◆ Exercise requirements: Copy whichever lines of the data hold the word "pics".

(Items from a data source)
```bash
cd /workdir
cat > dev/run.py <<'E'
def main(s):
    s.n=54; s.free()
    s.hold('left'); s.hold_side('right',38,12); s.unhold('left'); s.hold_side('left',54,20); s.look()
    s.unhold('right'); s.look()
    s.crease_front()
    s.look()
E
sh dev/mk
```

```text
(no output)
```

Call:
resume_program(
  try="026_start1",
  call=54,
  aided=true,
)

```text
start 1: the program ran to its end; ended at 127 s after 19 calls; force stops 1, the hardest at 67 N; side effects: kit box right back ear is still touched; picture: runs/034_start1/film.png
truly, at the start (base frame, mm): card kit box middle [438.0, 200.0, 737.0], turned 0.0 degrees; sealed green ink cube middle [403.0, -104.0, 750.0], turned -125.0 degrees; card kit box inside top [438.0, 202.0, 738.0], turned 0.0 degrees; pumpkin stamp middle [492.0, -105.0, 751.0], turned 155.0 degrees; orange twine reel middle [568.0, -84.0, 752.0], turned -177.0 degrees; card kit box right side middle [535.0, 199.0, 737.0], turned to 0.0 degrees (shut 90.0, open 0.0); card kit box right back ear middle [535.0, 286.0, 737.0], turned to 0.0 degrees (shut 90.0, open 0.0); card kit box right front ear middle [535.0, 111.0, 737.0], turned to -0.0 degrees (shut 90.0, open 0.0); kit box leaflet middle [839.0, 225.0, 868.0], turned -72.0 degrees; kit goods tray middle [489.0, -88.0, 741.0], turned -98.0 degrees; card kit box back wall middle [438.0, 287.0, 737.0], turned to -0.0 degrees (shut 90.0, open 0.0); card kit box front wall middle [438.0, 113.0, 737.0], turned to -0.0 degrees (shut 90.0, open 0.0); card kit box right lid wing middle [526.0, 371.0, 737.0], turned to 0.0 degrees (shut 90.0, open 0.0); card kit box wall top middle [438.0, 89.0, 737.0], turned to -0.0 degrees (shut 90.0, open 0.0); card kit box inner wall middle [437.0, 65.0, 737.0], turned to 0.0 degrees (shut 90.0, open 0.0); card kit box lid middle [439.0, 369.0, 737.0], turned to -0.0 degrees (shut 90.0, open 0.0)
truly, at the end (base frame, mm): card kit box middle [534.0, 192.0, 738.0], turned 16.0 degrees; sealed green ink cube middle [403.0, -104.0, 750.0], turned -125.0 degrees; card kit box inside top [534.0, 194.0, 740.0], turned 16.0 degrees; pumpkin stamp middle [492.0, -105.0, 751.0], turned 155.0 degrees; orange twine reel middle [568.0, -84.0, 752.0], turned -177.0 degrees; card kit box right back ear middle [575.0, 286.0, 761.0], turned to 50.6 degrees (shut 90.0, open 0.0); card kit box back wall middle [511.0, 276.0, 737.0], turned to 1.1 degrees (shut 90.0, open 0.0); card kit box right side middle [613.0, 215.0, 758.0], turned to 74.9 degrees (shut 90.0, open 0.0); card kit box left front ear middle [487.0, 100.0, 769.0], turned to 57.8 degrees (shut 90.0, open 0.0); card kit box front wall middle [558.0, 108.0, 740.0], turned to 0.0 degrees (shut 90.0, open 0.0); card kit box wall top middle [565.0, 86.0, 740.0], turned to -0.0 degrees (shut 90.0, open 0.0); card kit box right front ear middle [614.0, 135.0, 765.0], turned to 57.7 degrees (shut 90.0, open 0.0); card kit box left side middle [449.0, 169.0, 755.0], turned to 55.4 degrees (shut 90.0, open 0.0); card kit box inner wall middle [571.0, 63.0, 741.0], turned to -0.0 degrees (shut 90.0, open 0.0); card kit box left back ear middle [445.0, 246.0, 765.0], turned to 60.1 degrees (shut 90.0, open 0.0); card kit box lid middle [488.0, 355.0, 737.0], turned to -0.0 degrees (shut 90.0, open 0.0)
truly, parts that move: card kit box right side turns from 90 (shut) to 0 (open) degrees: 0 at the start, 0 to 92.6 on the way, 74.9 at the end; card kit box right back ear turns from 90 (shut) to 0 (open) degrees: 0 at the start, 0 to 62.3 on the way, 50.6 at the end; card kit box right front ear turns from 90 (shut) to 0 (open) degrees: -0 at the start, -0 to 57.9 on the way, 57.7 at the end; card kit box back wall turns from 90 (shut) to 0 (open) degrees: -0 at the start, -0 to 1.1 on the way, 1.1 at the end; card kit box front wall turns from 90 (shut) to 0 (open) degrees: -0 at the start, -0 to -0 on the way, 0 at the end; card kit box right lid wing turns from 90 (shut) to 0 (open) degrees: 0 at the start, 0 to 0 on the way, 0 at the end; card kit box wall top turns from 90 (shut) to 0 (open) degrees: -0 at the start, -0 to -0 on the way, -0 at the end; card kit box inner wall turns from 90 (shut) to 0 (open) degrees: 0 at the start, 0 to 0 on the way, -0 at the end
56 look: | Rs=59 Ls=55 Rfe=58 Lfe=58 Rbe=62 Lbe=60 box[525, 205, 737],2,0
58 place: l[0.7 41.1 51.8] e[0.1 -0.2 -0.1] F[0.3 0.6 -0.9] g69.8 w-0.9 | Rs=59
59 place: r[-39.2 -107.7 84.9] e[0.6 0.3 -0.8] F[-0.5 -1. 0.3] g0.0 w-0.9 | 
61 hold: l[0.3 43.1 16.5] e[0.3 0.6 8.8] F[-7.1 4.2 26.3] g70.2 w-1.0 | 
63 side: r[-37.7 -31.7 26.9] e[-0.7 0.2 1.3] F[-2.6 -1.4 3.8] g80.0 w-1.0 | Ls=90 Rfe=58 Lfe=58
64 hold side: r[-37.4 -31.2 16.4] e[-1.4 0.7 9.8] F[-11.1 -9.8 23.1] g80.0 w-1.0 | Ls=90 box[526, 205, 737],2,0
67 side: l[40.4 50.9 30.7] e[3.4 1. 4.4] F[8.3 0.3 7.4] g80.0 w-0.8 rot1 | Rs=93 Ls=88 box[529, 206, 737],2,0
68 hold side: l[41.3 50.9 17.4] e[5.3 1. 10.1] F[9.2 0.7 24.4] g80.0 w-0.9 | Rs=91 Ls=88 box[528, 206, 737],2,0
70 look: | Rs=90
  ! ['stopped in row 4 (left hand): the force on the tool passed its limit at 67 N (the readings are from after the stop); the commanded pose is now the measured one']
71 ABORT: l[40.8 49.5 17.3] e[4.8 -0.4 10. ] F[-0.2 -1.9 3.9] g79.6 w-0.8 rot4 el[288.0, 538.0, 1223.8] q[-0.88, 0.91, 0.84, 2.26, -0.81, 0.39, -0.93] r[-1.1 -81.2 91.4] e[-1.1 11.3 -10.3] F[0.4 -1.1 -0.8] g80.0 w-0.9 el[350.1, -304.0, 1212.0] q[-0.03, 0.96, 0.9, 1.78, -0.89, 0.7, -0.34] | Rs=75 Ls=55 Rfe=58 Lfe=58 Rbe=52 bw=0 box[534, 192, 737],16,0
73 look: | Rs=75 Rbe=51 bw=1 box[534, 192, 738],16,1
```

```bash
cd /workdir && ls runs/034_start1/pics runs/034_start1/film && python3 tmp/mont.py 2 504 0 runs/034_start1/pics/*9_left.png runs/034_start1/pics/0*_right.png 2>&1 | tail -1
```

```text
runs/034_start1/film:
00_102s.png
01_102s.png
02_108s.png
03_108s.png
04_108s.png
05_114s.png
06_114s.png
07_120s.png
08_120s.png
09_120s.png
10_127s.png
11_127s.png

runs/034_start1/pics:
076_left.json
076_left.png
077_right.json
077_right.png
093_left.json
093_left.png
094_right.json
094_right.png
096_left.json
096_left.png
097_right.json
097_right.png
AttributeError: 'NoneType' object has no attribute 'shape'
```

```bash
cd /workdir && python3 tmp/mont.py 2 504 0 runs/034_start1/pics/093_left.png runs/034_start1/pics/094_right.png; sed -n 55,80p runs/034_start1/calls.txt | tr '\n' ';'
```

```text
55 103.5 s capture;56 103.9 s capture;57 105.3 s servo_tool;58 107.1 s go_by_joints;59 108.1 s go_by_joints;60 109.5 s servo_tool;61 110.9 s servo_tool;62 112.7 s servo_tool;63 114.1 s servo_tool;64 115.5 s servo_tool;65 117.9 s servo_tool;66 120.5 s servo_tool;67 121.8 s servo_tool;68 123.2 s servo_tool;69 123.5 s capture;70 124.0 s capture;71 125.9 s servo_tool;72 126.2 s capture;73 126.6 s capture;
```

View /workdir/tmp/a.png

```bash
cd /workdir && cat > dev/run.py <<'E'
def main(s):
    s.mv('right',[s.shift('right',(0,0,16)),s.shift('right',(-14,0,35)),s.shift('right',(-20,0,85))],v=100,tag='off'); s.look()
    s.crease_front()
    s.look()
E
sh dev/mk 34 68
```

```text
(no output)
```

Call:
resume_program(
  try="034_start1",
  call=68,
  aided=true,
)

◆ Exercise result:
cd /workdir && ls runs/034_start1/pics runs/034_start1/film && python3 tmp/mont.py 2 504 0 runs/034_start1/pics/*9_left.png runs/034_start1/pics/0*_right.png 2>&1 | tail -1
runs/034_start1/pics:
cd /workdir && python3 tmp/mont.py 2 504 0 runs/034_start1/pics/093_left.png runs/034_start1/pics/094_right.png; sed -n 55,80p runs/034_start1/calls.txt | tr '\n' ';'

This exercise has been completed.